Posted by: Tyler Green | 05/15/2010

New York in a New Light

I returned from a fantastic trip to New York City wanting to display some of my photos in a new form and I think I came up with some pretty successful results.

It had been several years since I had actually pieced together some of the panoramic shots, so I Googled some new software and ended up downloading Microsoft Research Image Composite Editor.  It was a quick download and install, but proved to be a very powerful program.  All I had to do was drag each set of images to be stitched into the window and it would process them into a single image.  It even output the number of degrees the camera had rotated between the series of shots!  (I think the Lower Manhattan Image was something like a 120 degree rotation.)

These two panoramas were taken from the Observation Deck on the 86th floor of the Empire State Building.  Because New York’s current tallest building stands fairly isolated of other skyscrapers, the north and south sides had great views for the two largest parts of the borough.  The image of Lower Manhattan is a stitch of three composite images and the Upper Manhattan shot contains four.

Lower Manhattan

Upper Manhattan

The next day’s visit to the Statue of Liberty had everything but perfect lighting, but when I was looking through my photos afterward, I realized I had taken a shot from about every angle possible.  This was almost the opposite of the panoramas above.  In those, I was stationary and took shots of varying angles.  In the video below, my camera’s focus was stationary on the statue, but my angle changed and the boat proceeded to dock on Liberty Island.  I thought the best way to display these would be in a simple slide show, and here is the result of 16 consecutive images around the Statue of Liberty.  It was pieced together using the Movie Maker feature of Google Picasa.

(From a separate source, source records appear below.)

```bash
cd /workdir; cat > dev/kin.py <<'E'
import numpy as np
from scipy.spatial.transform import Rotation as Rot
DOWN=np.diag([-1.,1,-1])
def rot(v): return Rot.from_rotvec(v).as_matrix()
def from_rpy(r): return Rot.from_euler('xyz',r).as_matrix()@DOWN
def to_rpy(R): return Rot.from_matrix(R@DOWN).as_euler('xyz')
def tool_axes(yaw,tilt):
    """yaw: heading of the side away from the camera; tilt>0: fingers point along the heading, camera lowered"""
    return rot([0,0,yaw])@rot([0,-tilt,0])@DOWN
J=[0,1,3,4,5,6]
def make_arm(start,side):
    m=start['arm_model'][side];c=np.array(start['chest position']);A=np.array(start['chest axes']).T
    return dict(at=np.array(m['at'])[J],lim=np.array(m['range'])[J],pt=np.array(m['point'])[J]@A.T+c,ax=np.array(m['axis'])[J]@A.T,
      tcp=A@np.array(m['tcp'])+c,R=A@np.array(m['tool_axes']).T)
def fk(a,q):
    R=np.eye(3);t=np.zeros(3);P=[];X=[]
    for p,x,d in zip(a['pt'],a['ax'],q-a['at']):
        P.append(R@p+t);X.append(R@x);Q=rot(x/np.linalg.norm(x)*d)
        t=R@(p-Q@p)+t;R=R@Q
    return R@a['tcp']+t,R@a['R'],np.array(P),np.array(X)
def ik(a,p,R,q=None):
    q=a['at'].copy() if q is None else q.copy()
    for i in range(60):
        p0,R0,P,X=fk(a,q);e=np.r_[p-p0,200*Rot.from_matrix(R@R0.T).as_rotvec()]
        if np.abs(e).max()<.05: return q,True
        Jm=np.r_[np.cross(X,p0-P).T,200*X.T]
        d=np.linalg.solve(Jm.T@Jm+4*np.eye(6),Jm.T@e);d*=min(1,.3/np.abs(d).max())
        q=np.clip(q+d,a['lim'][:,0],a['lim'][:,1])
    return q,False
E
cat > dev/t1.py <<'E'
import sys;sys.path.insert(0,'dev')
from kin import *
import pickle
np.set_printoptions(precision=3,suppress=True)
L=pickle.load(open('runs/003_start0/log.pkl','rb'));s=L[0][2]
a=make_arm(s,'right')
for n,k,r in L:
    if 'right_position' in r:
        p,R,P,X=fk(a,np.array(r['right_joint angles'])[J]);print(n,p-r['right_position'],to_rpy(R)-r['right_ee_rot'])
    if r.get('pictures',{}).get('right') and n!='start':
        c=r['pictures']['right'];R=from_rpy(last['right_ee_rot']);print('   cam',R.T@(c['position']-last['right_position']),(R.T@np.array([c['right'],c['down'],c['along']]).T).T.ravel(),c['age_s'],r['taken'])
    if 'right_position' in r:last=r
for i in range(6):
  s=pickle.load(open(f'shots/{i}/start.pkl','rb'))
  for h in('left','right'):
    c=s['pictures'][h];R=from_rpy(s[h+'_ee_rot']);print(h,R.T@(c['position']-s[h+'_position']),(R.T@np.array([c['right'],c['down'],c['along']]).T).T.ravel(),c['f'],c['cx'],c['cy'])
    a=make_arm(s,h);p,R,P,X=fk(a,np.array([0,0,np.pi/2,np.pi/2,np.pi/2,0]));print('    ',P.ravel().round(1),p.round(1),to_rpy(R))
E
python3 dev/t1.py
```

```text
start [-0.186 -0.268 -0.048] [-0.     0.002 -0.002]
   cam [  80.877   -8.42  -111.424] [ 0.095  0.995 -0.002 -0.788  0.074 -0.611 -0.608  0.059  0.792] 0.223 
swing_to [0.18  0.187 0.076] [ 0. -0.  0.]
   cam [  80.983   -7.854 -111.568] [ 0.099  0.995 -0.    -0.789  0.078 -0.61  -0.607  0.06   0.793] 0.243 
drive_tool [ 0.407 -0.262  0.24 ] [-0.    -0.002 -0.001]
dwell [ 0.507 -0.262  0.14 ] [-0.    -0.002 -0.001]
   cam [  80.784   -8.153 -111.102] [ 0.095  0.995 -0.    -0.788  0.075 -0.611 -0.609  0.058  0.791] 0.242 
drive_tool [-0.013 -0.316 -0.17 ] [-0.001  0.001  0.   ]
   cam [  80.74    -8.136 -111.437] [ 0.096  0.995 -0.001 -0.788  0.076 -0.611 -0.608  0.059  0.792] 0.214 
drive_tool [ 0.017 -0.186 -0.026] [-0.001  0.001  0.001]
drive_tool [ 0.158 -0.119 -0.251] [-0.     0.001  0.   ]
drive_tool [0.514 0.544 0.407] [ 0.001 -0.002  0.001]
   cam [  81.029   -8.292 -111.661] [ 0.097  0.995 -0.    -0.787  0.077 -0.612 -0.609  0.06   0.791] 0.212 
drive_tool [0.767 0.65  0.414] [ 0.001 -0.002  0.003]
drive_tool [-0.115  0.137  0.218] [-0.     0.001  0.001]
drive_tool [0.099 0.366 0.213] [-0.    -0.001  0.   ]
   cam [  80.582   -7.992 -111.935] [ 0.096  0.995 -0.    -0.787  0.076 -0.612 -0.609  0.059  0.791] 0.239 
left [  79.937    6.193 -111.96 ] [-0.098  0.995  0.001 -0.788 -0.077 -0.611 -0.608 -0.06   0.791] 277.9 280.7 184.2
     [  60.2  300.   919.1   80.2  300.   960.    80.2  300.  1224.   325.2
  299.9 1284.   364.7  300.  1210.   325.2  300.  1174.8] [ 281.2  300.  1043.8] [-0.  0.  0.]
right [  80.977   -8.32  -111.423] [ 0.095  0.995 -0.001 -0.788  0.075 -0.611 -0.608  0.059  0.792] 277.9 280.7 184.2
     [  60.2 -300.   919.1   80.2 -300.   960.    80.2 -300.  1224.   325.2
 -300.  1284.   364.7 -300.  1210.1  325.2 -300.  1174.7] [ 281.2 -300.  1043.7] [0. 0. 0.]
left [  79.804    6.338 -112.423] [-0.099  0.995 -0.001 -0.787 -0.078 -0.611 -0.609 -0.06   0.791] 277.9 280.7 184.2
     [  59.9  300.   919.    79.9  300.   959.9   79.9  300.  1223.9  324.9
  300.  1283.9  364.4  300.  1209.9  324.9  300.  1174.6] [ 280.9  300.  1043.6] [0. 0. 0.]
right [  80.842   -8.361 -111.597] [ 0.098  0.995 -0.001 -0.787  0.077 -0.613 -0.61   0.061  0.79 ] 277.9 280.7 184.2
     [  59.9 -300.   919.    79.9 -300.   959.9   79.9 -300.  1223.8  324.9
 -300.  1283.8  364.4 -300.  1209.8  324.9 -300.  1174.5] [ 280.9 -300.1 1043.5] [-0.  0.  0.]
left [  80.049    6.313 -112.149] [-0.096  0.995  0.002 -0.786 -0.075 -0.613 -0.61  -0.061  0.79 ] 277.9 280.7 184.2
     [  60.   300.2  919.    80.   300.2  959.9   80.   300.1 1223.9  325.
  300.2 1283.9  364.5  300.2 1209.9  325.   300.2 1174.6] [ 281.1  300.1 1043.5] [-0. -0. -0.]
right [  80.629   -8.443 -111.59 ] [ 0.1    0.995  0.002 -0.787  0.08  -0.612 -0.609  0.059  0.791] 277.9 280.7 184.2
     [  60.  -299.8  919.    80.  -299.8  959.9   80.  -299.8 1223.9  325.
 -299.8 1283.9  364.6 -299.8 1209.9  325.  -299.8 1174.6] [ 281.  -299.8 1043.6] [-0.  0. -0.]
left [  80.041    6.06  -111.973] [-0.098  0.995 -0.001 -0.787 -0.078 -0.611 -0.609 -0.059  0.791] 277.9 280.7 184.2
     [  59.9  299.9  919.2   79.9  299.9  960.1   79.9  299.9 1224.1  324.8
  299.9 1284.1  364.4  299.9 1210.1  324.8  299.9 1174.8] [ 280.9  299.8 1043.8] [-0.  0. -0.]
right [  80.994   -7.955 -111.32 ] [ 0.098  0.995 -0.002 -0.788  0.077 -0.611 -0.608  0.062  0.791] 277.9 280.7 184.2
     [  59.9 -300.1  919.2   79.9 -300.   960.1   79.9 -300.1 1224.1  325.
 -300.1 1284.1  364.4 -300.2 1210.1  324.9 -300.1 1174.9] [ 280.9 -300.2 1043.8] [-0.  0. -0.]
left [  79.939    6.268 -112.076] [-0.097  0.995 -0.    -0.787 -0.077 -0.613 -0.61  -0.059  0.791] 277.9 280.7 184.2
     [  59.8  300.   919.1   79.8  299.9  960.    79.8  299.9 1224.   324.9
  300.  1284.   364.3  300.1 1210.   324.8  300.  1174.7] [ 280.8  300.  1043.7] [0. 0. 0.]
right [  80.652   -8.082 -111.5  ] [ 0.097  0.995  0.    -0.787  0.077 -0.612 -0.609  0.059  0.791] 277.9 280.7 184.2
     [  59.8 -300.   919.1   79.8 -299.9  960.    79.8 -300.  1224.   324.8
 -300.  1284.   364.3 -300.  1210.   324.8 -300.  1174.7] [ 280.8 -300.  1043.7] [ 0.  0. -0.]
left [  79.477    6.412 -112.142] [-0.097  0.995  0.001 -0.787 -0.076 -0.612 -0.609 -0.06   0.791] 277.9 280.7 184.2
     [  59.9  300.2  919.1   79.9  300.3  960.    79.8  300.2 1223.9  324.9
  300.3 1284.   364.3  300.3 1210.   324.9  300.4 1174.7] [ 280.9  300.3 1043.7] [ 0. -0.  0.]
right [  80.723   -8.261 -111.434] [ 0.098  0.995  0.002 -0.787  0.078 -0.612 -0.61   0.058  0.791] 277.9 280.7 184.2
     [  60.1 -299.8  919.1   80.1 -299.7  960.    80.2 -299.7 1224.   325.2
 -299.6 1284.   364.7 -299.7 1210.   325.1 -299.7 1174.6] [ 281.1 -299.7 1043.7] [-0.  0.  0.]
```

Both of the panoramas and video compilation are of average aesthetic quality, but using the new software to display New York City in a New Light over my traditional still images was a success.  I will continue to intertwine these new mediums with my already established 4:3 image repertoire to create a unique display of my future experiences.



  1. You should also try uploading your panoramas from ICE to Photosynth (just click the Publish button in the bottom right of ICE). I think that this is a great way to explore big panoramas. For example see some other images of NYC here:

  2. I had seen that button, just hadn’t clicked it yet. I will definitely try that out. Thanks for the suggestion!